Występ Małgorzata Rozenek w roli prowadzącej "Dzień Dobry TVN" wywołał mieszane uczucia. Niektórzy zachwycali się nad profesjonalizmem celebrytki, inni stwierdzili, że perfekcyjna pani domu kompletnie nie nadaje się do występowania przed kamerą na żywo. Żona Radosława Majdana od dłuższego czasu zapowiadała w mediach, że to jej największe marzenie. W rozmowie z Pudelkiem sukces Rozenek skomentowała Izabela Janachowska.

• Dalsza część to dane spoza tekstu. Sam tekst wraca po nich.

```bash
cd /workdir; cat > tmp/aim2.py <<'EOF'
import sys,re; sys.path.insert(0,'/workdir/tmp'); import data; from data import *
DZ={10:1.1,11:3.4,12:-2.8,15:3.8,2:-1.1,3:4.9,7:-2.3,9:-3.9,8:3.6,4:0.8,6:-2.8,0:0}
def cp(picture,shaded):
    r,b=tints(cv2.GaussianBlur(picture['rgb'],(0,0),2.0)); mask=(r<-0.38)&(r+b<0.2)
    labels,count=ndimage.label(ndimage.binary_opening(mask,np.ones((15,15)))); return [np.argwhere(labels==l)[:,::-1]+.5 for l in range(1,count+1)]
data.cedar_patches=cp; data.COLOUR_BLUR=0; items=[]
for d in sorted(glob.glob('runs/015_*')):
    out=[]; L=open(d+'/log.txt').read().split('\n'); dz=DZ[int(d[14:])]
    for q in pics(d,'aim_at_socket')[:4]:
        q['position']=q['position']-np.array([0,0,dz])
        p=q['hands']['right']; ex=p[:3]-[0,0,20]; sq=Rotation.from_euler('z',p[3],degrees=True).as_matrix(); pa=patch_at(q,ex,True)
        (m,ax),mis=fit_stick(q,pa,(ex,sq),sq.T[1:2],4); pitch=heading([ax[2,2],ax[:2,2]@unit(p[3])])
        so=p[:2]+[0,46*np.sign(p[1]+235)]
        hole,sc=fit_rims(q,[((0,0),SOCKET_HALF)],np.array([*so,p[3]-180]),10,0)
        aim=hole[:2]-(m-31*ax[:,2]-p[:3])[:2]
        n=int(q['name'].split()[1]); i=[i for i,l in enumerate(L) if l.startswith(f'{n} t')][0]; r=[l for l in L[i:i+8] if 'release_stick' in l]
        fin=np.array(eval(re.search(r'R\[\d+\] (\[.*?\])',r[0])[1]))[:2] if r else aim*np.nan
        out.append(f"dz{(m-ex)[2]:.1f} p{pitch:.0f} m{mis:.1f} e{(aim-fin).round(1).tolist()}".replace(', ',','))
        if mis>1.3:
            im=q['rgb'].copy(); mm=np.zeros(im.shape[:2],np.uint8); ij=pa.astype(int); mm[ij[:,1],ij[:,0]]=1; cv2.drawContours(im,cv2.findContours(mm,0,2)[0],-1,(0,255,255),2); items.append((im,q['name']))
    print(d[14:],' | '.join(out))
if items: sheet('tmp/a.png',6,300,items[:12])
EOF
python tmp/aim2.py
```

Dalsza część artykułu pod materiałem wideo
Gwiazda Polsatu zapewniła, że cieszy się ze szczęścia koleżanki z dawnej stacji. Przyznała, że doskonale zna uczucie szczęścia, które towarzyszy spełnionym marzeniom.
Jestem osobą wolną od zazdrości i wspieram swoich znajomych. (...) Bardzo się cieszę, że udało jej się spełnić swoje marzenie. Komunikowała o tym od pewnego czasu. Na maksa tego chciała. Też znam to uczucie, też czasami mam marzenie. Kiedy udaje mi się je spełnić, to jest ogromna radość.
Iza dodała również, że wielkie gwiazdy zawsze budzą mieszane uczucia i wielkie emocje. W rozmowie z Pudelkiem Janachowska dodała, że Gosia idealnie spełni się w roli prowadzącej, ponieważ budzi skrajne emocje.
W show biznesie powinni być tacy ludzie. Gosia, jak każda duża gwiazda, budzi skrajne emocje. Ją się bardzo kocha albo nienawidzi. Bardzo dobrze. Najważniejsze, żeby generowała emocje. Ona to robi.